A small UCLA study in an animal model of multiple sclerosis showed some improvement in the mice’s walking ability after the researchers gave them a drug that changed gene expression of cells in the brain and spinal cord called astrocytes.
The study is interesting from a basic science perspective and from the perspective of a new idea for a therapy — improving cholesterol synthesis, which cells need to repair their membranes damaged by the disease. But there’s no immediate application for human patients.
The release would have been improved with some discussion of benefits, harms and how this study fits into the bigger picture of MS treatment. On the plus side, the release lists funding sources and gives us some idea of what is novel about the research.

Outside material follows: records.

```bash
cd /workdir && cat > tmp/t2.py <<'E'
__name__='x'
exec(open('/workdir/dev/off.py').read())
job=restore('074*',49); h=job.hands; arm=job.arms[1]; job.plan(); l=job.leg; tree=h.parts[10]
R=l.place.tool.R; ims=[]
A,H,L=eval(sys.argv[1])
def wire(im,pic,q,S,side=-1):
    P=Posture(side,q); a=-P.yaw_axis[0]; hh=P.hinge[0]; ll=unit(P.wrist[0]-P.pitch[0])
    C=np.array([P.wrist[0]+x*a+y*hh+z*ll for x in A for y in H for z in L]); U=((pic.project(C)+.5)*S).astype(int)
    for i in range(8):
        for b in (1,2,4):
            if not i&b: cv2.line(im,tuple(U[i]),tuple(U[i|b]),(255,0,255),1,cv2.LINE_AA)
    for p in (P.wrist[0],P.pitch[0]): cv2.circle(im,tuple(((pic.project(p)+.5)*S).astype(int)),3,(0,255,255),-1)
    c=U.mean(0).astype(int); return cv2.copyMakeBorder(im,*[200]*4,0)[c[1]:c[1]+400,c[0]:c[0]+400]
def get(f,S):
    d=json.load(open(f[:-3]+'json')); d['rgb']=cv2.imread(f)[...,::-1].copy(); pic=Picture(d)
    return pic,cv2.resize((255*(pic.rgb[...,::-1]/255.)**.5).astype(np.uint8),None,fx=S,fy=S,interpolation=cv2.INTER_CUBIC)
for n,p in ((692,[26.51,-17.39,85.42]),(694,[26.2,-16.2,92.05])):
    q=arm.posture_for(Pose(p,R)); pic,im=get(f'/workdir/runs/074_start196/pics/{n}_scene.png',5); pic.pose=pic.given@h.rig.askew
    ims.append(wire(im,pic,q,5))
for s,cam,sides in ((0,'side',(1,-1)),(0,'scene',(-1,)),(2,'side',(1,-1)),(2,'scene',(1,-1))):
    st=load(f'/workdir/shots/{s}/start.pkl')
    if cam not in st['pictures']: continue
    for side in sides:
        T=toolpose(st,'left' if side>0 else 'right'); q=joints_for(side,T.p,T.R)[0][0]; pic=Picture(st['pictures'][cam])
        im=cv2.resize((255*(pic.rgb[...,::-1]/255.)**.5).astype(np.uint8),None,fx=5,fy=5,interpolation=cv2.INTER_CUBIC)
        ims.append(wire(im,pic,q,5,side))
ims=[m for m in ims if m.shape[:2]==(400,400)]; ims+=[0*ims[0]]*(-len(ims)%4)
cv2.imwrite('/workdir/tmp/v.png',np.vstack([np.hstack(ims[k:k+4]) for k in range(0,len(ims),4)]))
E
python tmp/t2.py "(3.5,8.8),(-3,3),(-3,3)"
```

Estimates are that 400,000 people in the United States have a diagnosis of multiple sclerosis. This short release may create false hope by burying the information that a very preliminary pilot study was done on mice. The study points the way to more research, but does not offer anything tangible to any existing patients. The headline promises “repair of damaged nerves” but stops just short of being entirely false by saying there is a “potential pathway” and not a genuine study in human patients with results we can read. The release is a “pathway” to information that doesn’t lead far.
The news release does not discuss potential costs.
The release doesn’t delve into benefits. This sentence came closest to addressing a benefit:
“For multiple sclerosis, specifically, increasing cholesterol synthesis gene expression in astrocytes of the spinal cord can be a pathway to repair nerves that affect walking.”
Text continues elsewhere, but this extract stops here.